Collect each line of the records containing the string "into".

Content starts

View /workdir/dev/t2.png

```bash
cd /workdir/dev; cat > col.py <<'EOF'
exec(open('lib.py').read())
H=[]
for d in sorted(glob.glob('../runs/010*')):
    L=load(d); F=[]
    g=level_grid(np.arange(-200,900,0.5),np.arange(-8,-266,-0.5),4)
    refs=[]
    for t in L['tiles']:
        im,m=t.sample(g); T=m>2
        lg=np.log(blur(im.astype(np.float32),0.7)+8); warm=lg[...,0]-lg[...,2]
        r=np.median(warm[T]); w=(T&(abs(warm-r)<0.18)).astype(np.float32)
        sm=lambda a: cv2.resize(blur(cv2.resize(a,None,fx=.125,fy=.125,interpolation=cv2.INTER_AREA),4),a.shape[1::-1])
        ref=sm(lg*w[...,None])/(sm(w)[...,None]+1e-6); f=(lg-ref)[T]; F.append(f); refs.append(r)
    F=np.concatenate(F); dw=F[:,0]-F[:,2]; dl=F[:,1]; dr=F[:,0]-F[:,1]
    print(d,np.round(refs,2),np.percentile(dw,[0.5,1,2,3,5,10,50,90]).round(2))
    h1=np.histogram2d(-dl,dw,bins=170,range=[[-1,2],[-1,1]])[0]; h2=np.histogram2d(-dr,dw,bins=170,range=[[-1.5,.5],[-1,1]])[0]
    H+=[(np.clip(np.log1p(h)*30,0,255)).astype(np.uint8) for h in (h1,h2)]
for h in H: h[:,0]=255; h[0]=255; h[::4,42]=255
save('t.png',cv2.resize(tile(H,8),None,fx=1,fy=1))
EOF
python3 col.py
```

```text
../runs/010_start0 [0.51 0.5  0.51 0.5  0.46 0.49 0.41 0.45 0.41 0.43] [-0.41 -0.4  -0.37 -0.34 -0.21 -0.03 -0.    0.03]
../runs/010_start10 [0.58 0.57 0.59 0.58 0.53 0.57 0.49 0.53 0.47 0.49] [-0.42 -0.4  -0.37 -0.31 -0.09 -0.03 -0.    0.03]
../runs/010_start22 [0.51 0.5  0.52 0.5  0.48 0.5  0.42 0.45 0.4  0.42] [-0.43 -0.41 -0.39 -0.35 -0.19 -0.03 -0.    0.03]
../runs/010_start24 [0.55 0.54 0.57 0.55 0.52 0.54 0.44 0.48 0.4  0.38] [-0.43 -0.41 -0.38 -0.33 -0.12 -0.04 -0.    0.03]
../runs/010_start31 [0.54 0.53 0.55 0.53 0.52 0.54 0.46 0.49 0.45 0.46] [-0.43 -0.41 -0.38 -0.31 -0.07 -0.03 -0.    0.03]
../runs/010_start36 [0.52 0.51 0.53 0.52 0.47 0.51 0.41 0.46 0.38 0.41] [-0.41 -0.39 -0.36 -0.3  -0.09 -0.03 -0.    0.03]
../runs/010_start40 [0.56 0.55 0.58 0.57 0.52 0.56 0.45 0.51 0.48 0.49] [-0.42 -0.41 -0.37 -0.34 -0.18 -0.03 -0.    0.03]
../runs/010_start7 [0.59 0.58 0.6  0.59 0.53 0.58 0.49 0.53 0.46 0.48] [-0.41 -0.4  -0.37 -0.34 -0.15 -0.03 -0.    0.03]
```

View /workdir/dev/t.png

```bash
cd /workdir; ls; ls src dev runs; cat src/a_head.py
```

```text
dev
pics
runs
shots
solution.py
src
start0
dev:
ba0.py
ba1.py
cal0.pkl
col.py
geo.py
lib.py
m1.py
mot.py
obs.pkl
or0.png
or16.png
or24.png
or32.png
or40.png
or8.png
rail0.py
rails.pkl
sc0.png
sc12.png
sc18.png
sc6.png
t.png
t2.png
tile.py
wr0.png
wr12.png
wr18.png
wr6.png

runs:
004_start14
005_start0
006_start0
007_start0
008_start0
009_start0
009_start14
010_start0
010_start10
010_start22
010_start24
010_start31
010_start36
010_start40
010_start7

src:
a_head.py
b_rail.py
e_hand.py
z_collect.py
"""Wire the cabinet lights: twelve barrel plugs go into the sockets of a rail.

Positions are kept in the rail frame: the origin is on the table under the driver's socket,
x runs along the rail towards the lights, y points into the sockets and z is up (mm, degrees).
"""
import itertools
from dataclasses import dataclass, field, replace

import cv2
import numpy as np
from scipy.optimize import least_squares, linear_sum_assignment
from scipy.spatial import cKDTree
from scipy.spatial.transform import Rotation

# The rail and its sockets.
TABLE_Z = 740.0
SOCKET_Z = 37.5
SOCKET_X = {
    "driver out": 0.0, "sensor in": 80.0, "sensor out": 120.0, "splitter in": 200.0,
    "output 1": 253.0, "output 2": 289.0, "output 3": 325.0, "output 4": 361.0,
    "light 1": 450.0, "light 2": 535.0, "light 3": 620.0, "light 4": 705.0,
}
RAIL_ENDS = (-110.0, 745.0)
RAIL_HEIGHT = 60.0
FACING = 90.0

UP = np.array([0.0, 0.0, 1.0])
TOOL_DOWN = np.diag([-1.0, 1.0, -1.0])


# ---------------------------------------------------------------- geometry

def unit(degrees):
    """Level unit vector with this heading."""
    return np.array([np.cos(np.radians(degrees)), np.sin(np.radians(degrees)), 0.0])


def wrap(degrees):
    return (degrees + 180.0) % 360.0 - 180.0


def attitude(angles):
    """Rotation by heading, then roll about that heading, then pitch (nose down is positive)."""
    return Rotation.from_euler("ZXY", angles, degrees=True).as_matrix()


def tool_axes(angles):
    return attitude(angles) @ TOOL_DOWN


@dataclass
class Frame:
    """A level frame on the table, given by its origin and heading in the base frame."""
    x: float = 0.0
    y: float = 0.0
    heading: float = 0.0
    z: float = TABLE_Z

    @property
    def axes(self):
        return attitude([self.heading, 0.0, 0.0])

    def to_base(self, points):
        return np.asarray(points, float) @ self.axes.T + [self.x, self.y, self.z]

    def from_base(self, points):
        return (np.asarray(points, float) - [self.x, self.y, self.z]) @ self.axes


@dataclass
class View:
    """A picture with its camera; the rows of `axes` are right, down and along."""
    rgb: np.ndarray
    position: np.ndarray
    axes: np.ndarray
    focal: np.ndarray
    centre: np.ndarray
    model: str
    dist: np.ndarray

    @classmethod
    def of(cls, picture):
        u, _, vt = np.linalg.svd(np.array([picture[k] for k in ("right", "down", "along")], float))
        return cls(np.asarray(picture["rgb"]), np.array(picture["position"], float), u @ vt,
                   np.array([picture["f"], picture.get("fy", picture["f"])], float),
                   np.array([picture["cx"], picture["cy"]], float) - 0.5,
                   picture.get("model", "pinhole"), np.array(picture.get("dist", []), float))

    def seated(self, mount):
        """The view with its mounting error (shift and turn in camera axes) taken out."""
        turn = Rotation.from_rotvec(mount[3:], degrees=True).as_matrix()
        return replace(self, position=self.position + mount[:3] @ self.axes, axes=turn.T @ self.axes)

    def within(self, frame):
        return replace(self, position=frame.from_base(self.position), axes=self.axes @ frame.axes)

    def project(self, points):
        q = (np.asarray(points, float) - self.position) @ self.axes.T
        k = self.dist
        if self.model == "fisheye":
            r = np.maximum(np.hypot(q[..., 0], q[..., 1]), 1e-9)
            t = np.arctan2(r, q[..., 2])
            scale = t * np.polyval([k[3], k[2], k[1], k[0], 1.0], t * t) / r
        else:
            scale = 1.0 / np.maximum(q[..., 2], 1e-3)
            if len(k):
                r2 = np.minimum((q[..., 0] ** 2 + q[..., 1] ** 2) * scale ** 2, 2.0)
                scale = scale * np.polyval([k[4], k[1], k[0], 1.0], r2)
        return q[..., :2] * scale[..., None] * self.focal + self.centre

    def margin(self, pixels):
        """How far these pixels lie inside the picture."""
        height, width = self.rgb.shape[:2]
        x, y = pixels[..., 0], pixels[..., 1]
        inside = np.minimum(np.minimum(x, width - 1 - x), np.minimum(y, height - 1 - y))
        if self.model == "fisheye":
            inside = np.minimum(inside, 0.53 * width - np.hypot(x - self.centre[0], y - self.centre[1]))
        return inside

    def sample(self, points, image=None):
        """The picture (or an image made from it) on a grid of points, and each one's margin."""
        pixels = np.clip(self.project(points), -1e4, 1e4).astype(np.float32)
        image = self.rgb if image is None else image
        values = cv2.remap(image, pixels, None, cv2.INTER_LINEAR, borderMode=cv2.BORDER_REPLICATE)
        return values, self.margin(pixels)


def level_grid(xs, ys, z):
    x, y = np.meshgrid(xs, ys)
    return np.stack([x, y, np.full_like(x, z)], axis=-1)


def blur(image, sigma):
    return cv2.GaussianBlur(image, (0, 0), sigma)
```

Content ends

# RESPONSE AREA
"""Wire the cabinet lights: twelve barrel plugs go into the sockets of a rail.
x runs along the rail towards the lights, y points into the sockets and z is up (mm, degrees).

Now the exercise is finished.